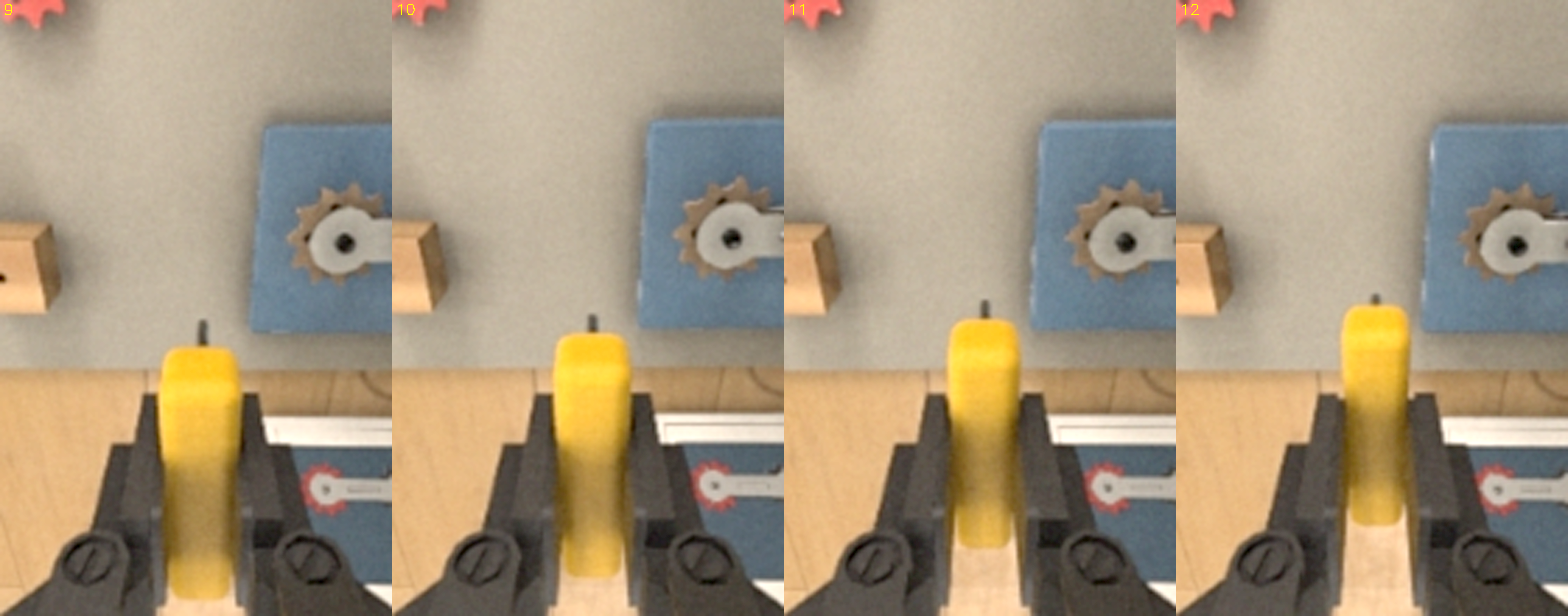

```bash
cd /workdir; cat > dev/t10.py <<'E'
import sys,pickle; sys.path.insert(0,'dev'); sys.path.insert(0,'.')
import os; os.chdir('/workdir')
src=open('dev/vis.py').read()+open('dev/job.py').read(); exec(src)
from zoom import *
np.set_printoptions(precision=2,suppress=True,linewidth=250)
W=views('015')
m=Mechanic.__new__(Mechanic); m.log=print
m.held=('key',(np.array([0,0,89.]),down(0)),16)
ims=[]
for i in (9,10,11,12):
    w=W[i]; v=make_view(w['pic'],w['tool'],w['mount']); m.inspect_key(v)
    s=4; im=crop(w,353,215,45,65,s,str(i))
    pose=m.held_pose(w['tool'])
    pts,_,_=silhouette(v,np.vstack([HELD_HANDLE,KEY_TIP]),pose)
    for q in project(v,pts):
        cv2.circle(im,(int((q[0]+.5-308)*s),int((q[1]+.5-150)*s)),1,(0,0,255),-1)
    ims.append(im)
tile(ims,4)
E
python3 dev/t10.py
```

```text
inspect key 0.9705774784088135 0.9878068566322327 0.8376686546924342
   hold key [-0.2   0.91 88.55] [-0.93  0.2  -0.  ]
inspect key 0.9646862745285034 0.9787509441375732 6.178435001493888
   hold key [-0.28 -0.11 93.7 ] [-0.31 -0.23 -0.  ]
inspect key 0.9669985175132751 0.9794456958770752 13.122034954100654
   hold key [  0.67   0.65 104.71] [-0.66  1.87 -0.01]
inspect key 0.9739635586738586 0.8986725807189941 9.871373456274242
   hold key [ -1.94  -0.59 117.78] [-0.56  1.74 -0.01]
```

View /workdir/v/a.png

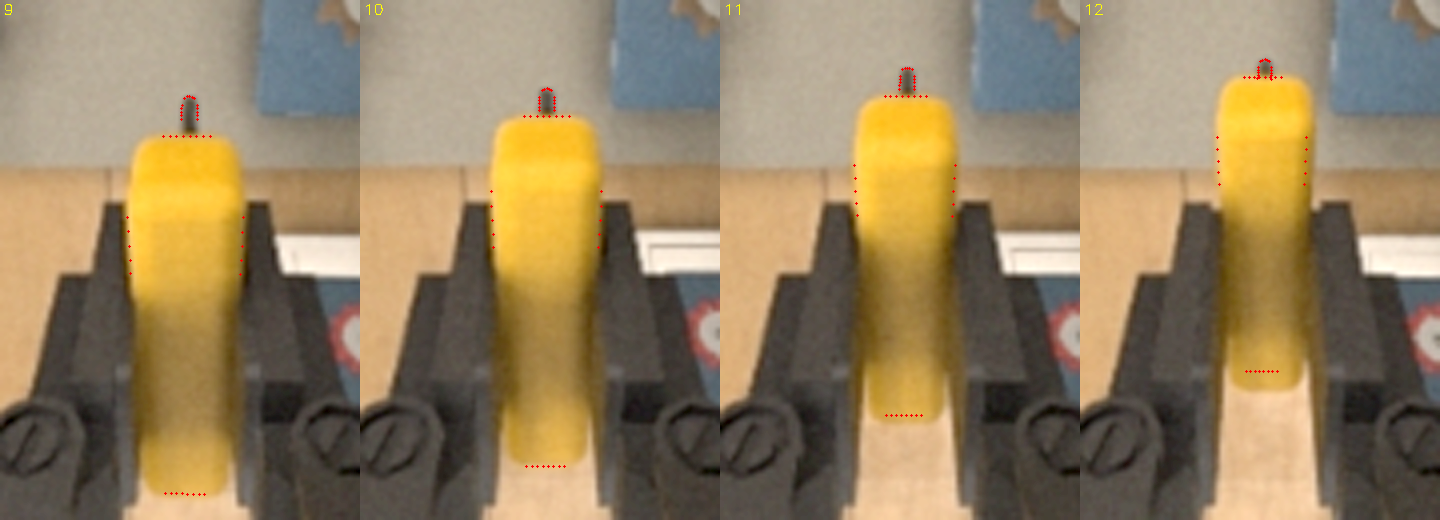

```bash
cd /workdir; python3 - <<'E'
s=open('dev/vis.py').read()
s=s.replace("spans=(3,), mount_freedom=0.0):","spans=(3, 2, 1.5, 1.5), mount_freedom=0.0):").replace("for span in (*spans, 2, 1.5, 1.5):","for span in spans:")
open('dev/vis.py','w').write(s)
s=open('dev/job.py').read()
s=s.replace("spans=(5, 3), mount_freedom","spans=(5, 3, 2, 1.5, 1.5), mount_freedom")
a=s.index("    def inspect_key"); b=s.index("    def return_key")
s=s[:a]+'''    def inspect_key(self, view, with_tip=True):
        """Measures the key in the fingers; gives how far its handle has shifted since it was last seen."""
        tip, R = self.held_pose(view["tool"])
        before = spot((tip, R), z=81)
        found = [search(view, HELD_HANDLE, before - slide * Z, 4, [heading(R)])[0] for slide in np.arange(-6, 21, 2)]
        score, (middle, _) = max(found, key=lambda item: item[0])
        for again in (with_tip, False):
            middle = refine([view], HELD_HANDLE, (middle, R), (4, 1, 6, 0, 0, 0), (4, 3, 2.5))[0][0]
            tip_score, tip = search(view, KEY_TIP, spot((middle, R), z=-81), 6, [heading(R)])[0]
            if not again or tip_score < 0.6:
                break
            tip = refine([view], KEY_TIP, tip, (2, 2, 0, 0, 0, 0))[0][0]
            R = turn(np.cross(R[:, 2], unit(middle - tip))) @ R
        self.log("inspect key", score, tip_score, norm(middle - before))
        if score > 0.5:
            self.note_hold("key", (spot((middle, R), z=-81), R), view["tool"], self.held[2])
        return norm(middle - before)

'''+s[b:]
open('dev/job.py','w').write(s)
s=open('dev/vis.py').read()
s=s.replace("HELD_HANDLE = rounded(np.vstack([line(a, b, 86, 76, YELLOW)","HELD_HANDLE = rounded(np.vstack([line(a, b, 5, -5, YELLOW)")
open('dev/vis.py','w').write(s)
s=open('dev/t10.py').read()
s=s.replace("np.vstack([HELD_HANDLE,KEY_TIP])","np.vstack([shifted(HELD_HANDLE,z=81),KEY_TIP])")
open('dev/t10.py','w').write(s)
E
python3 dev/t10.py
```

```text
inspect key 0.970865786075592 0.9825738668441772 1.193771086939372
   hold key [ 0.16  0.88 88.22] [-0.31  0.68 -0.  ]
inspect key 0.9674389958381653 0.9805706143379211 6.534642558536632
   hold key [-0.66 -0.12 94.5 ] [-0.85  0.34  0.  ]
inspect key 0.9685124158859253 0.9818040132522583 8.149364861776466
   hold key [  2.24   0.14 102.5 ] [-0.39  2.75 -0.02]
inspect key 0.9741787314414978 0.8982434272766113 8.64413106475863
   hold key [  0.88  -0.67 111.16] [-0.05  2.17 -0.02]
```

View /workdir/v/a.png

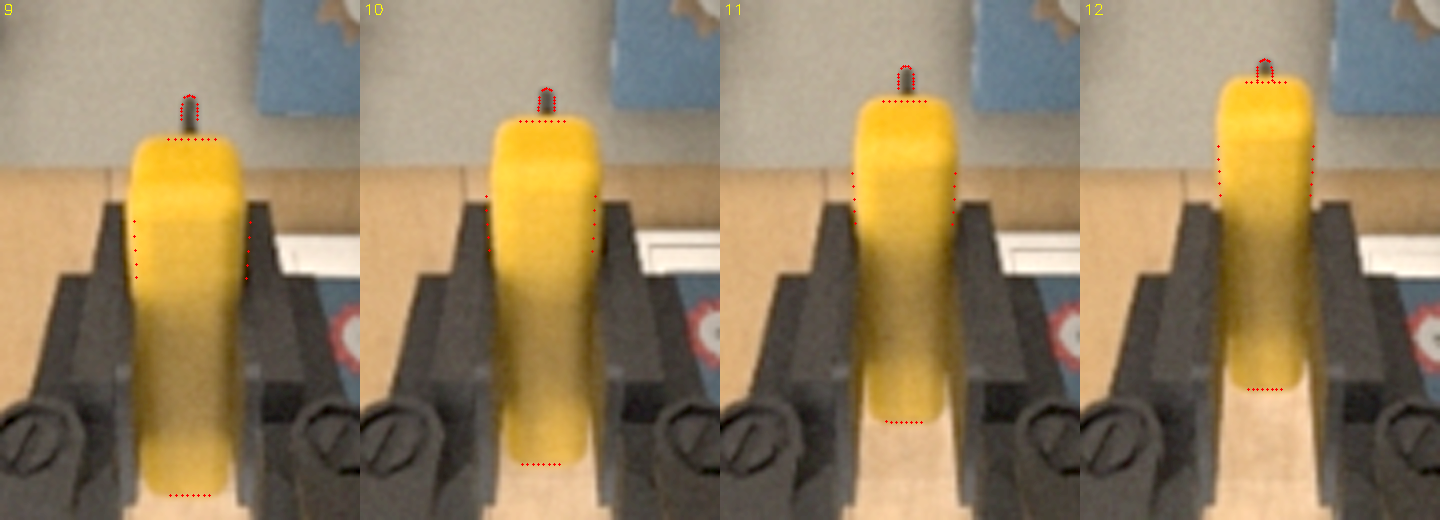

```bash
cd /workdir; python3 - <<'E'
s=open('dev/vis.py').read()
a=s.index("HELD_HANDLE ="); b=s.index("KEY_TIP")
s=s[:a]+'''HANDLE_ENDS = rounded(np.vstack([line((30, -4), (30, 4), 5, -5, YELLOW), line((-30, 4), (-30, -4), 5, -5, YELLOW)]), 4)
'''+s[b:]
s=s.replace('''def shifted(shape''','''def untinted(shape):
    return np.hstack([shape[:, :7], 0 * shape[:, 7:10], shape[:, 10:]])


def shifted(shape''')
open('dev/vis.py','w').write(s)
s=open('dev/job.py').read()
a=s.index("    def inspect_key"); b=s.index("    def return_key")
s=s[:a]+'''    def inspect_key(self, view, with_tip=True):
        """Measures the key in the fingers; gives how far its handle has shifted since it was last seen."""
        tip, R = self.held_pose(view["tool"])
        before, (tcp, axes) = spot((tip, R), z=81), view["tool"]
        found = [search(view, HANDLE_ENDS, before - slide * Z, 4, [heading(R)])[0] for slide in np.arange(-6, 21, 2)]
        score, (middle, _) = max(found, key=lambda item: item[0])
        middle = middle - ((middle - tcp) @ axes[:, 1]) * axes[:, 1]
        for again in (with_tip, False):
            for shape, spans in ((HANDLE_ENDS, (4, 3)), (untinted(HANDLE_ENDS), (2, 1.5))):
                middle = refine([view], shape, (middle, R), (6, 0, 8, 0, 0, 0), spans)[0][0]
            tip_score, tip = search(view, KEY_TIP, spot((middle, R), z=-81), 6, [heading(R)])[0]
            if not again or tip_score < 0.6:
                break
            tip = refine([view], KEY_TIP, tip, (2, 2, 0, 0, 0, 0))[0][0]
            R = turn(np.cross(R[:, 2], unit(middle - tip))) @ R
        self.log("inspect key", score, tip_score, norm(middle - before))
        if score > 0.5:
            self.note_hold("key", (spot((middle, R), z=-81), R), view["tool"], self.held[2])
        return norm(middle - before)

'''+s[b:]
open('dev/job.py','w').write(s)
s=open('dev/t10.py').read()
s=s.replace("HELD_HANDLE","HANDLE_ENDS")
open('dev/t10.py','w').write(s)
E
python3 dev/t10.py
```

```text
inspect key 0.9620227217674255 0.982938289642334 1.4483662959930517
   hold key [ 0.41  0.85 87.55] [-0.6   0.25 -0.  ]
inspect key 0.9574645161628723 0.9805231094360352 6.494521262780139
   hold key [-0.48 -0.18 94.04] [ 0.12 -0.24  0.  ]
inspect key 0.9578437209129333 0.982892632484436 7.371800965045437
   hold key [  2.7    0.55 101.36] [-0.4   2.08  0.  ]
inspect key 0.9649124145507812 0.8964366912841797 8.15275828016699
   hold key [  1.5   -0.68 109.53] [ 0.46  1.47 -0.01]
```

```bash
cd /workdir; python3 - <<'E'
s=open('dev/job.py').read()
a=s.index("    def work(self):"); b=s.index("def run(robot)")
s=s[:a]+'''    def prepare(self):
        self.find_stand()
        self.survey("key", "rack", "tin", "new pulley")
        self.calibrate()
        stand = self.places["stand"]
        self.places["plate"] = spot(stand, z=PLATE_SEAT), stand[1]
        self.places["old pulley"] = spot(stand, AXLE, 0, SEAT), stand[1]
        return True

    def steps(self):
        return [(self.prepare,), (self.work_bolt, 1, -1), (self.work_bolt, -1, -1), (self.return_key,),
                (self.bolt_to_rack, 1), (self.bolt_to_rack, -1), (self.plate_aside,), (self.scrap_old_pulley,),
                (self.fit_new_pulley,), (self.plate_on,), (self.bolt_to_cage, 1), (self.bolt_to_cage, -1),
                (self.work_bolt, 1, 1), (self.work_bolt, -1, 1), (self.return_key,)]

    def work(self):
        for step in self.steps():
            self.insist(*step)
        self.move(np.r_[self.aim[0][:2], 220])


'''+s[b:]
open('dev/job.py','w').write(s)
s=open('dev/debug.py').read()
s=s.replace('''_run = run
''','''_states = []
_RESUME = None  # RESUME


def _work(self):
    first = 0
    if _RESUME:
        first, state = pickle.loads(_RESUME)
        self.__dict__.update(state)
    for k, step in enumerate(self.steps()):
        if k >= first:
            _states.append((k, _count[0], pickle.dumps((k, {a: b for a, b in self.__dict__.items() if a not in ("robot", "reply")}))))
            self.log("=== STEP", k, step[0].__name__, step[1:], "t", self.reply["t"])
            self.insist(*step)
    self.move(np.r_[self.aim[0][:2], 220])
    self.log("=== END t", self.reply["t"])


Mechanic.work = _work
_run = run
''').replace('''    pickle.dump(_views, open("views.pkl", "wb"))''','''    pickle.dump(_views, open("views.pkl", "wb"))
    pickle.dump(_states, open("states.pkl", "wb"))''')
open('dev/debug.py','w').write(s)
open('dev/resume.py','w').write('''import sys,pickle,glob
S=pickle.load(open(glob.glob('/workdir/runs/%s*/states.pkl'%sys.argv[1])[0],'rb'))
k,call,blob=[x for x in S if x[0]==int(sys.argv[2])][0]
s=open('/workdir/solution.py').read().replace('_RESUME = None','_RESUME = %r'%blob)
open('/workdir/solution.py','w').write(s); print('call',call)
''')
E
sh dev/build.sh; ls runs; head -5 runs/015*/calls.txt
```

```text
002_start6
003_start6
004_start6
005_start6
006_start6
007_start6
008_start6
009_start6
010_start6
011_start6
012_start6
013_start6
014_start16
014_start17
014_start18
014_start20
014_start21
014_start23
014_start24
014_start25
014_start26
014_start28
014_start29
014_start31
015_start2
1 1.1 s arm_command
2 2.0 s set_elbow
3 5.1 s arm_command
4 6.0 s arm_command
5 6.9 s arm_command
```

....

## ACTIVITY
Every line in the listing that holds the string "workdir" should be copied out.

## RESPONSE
cd /workdir; cat > dev/t10.py <<'E'
import os; os.chdir('/workdir')
View /workdir/v/a.png
cd /workdir; python3 - <<'E'
View /workdir/v/a.png
cd /workdir; python3 - <<'E'
cd /workdir; python3 - <<'E'
S=pickle.load(open(glob.glob('/workdir/runs/%s*/states.pkl'%sys.argv[1])[0],'rb'))
s=open('/workdir/solution.py').read().replace('_RESUME = None','_RESUME = %r'%blob)
open('/workdir/solution.py','w').write(s); print('call',call)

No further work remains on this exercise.